A dire il vero avrei due progetti pronti per la pubblicazione. Uno si tratta di un canzoniere illustrato sul tema della città, finito di elaborare nel 2019. L’altro sarebbe l’insieme delle poesie, versi, parole, che ho scritto negli ultimi anni su fogli sparsi qua e là, sullo smartphone, sui giornali, su quaderni, fazzoletti, etc. disorganizzati e non pensati per essere inseriti in una raccolta. Mi piacerebbe metterli insieme per avere una specie di bilancio di questo mio periodo personale e per dare voce, ancora una volta, alla mia scrittura più caotica, nata con spontaneità e priva di struttura, anche per averne un ricordo di carta perché no. Dopo questi due lavori non ho scritto più nessuna poesia, la pandemia ha bloccato le mie idee a quanto pare o almeno per adesso. Ho scritto solo articoli filosofici e articoli per la rivista per cui collaboro da tempo Teatrionline, il portale del teatro italiano. Quando ritornerà l’ispirazione per scrivere altre poesie ben venga ovviamente. Nel mentre non importa, anche l’assenza della poesia scritta è anch’essa poesia, che vive nell’esistenza e si inscrive nelle sue gioie più durature o passeggere, nei suoi tormenti e angosce, nelle sue sfide e sconfitte, nel suo insignificante o nel suo sublime, nei suoi sorrisi o nei suoi silenzi, senza l’intermediazione dei segni.
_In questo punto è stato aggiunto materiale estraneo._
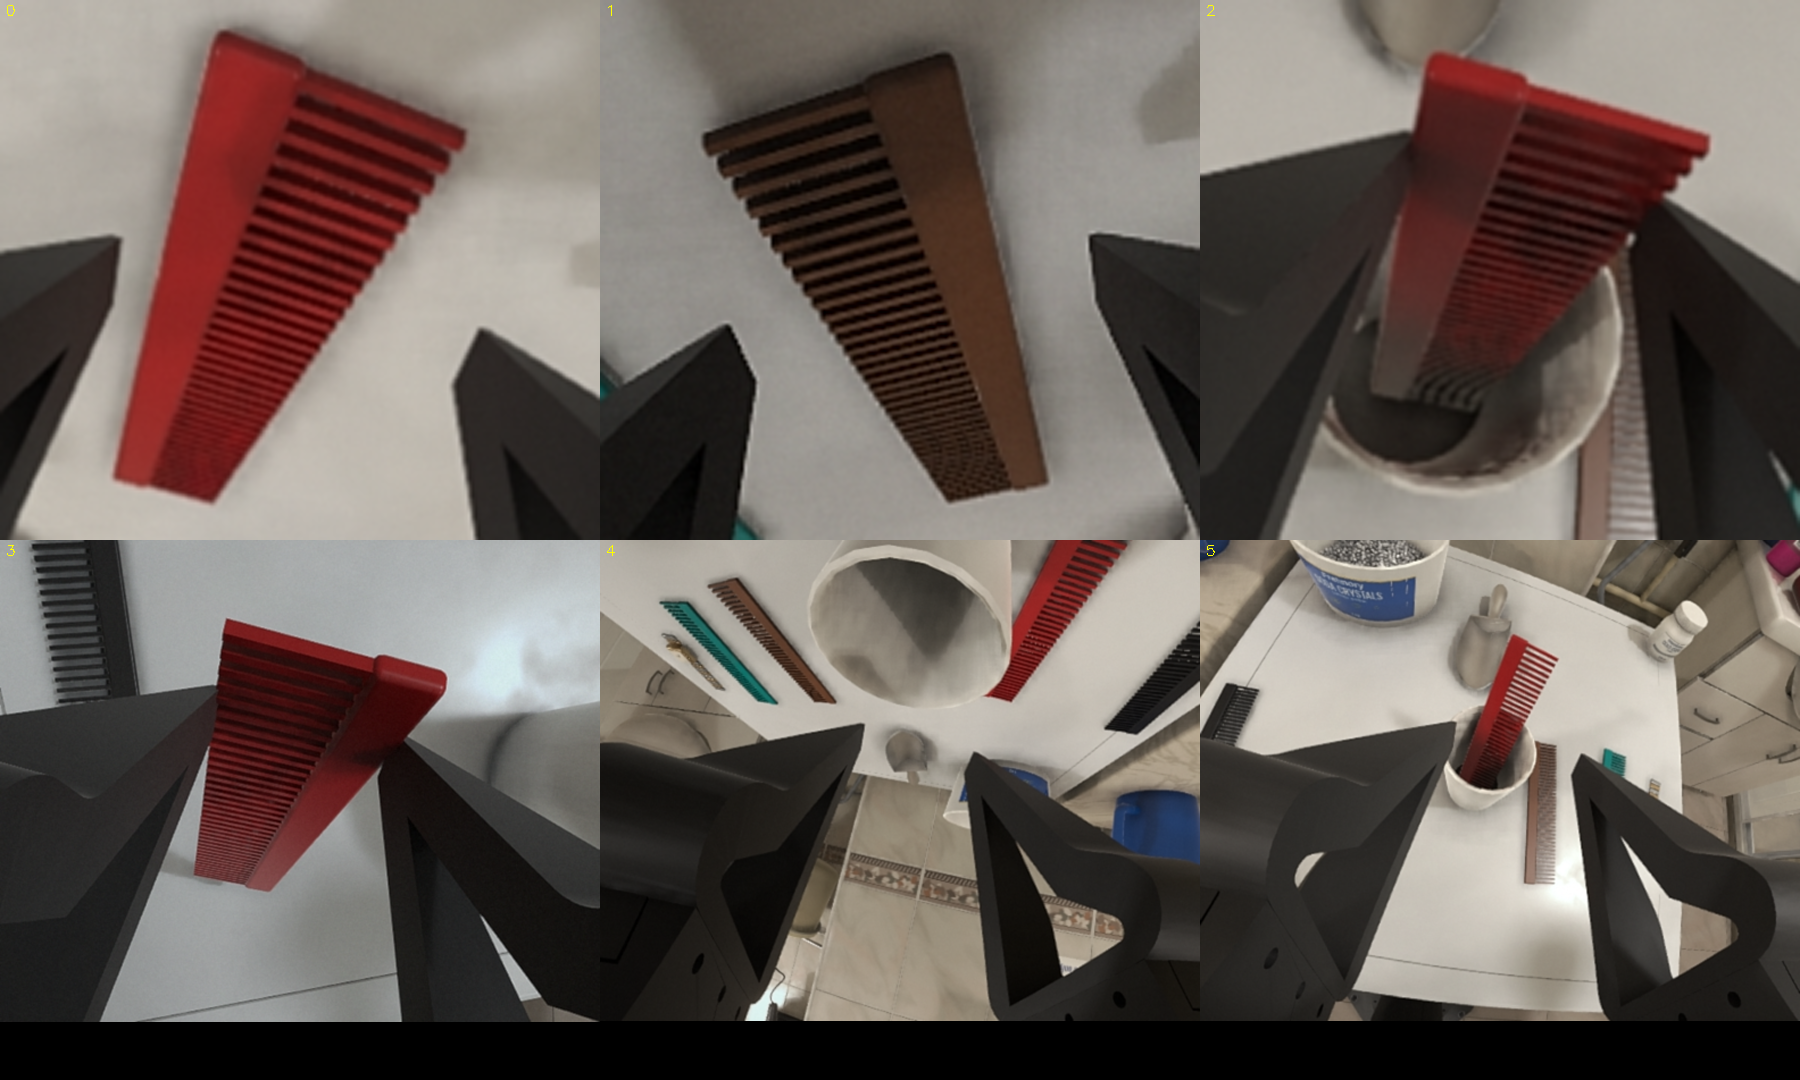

 5) Per chiudere l’intervista ci regali una poesia che per te ha un significato speciale?

Certamente, molto volentieri. Avrei pensato a questa poesia, inserita nella mia raccolta sull’amore “L’oltre quotidiano – liriche d’amore” edita da Carmignani editrice nel 2015, che parla dell’amore per la scrittura e la poesia:

Non assomigli a nessuna

Non assomigli a nessuna parola,

sei dettata in caratteri che amano

tacere, corretta dall’assurdo

nella grafia amara dei miei notturni.

 

Qualcosa di te si è intinto e dissolto

in ciò che ho di più fragile e antico.

 

Pensavo il tuo amore precedesse

ogni meraviglia o fosse un poema,

di là da venire, un’infanzia eterna,

ed invece è lo stesso inchiostro che mi scrive.